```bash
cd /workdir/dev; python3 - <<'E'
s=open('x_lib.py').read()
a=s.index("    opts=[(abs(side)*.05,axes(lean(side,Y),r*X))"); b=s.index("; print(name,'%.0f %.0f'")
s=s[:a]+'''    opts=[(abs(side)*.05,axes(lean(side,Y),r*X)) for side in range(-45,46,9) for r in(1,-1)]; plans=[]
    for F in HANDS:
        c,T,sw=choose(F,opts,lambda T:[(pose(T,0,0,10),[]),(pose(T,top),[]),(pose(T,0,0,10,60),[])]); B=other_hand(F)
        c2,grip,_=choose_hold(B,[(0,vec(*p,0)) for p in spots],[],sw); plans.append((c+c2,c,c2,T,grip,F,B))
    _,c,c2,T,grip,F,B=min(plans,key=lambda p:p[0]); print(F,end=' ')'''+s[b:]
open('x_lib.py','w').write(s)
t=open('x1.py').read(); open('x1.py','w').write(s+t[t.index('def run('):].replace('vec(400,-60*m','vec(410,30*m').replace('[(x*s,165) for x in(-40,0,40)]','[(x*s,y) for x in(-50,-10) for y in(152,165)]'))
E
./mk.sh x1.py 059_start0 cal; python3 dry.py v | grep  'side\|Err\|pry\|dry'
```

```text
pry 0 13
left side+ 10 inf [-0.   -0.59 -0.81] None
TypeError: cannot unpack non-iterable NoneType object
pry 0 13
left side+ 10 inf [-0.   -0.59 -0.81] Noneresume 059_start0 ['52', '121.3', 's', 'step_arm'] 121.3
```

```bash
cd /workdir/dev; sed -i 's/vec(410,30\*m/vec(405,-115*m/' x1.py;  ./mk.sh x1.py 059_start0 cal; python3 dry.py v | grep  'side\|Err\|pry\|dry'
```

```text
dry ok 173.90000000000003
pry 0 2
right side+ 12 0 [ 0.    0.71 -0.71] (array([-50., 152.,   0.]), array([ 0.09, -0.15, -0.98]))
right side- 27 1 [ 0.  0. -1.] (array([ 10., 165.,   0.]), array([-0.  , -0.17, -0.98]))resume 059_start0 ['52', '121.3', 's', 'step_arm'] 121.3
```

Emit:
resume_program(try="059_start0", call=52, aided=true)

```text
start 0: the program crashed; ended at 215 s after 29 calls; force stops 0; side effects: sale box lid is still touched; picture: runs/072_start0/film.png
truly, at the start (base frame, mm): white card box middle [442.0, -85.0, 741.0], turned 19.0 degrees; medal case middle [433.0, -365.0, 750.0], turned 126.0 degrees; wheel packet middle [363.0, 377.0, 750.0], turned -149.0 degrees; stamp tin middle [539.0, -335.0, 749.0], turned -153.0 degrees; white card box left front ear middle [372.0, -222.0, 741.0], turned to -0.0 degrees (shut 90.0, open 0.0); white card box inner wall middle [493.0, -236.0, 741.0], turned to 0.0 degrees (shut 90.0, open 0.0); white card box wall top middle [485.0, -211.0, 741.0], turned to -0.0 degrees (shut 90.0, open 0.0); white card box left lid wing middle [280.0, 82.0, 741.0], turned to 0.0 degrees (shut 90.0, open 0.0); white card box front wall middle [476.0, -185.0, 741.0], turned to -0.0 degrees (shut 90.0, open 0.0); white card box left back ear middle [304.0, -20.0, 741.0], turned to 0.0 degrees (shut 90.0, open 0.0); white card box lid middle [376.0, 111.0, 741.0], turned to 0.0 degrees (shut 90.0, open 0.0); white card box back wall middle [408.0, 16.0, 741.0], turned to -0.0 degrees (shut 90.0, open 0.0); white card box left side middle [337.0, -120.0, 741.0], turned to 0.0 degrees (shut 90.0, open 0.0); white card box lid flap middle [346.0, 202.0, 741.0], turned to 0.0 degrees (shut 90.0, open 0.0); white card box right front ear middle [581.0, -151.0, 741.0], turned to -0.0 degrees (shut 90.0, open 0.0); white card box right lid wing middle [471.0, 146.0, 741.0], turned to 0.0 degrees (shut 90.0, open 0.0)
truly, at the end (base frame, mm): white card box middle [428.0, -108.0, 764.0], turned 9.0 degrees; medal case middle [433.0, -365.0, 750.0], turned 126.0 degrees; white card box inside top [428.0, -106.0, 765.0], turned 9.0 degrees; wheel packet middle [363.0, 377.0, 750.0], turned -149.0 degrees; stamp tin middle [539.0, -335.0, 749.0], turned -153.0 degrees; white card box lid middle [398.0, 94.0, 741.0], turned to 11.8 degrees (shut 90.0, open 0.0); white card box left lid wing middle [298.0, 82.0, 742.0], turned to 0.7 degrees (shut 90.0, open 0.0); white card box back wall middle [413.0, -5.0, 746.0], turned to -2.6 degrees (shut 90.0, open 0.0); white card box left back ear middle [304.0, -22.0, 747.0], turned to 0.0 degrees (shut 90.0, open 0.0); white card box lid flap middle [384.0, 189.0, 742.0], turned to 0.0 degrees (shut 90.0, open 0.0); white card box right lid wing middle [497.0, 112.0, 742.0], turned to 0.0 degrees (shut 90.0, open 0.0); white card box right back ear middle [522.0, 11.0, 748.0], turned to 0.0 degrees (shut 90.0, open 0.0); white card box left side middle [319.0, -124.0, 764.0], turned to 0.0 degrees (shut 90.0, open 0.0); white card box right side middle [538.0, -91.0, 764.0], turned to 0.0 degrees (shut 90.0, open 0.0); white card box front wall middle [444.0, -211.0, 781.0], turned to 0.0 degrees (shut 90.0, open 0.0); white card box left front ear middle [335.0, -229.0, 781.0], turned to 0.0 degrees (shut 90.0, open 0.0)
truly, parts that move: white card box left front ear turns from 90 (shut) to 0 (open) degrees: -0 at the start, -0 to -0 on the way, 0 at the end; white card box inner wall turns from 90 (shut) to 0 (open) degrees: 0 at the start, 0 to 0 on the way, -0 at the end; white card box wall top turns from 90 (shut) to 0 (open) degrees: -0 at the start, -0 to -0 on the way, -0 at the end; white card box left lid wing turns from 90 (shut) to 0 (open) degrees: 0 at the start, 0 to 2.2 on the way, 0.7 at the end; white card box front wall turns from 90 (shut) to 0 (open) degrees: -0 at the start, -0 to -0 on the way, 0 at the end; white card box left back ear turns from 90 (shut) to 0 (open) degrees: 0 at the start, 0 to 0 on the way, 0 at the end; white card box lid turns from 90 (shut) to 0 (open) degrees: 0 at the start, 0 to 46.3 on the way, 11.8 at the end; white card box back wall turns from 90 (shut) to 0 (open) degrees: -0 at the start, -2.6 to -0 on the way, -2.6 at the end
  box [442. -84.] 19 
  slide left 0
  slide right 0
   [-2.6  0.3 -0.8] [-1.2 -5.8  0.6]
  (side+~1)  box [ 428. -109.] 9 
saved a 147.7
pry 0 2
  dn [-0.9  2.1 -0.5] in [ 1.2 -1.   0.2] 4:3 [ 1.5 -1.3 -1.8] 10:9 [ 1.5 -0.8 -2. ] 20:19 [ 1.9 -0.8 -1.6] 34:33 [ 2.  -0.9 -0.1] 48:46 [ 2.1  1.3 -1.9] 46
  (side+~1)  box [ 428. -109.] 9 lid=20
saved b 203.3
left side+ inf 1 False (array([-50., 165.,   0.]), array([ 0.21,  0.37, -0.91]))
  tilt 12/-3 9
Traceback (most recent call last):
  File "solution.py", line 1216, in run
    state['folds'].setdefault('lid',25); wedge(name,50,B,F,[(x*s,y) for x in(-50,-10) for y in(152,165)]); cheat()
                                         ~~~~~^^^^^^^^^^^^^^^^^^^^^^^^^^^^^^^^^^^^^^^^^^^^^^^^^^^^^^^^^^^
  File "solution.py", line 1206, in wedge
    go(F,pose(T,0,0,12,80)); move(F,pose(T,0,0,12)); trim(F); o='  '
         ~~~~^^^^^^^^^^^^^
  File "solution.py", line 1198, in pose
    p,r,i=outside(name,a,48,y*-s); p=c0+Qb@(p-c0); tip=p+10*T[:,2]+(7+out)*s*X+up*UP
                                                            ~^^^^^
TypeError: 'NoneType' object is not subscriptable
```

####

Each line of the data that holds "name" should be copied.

a=s.index("    opts=[(abs(side)*.05,axes(lean(side,Y),r*X))"); b=s.index("; print(name,'%.0f %.0f'")
    state['folds'].setdefault('lid',25); wedge(name,50,B,F,[(x*s,y) for x in(-50,-10) for y in(152,165)]); cheat()
    p,r,i=outside(name,a,48,y*-s); p=c0+Qb@(p-c0); tip=p+10*T[:,2]+(7+out)*s*X+up*UP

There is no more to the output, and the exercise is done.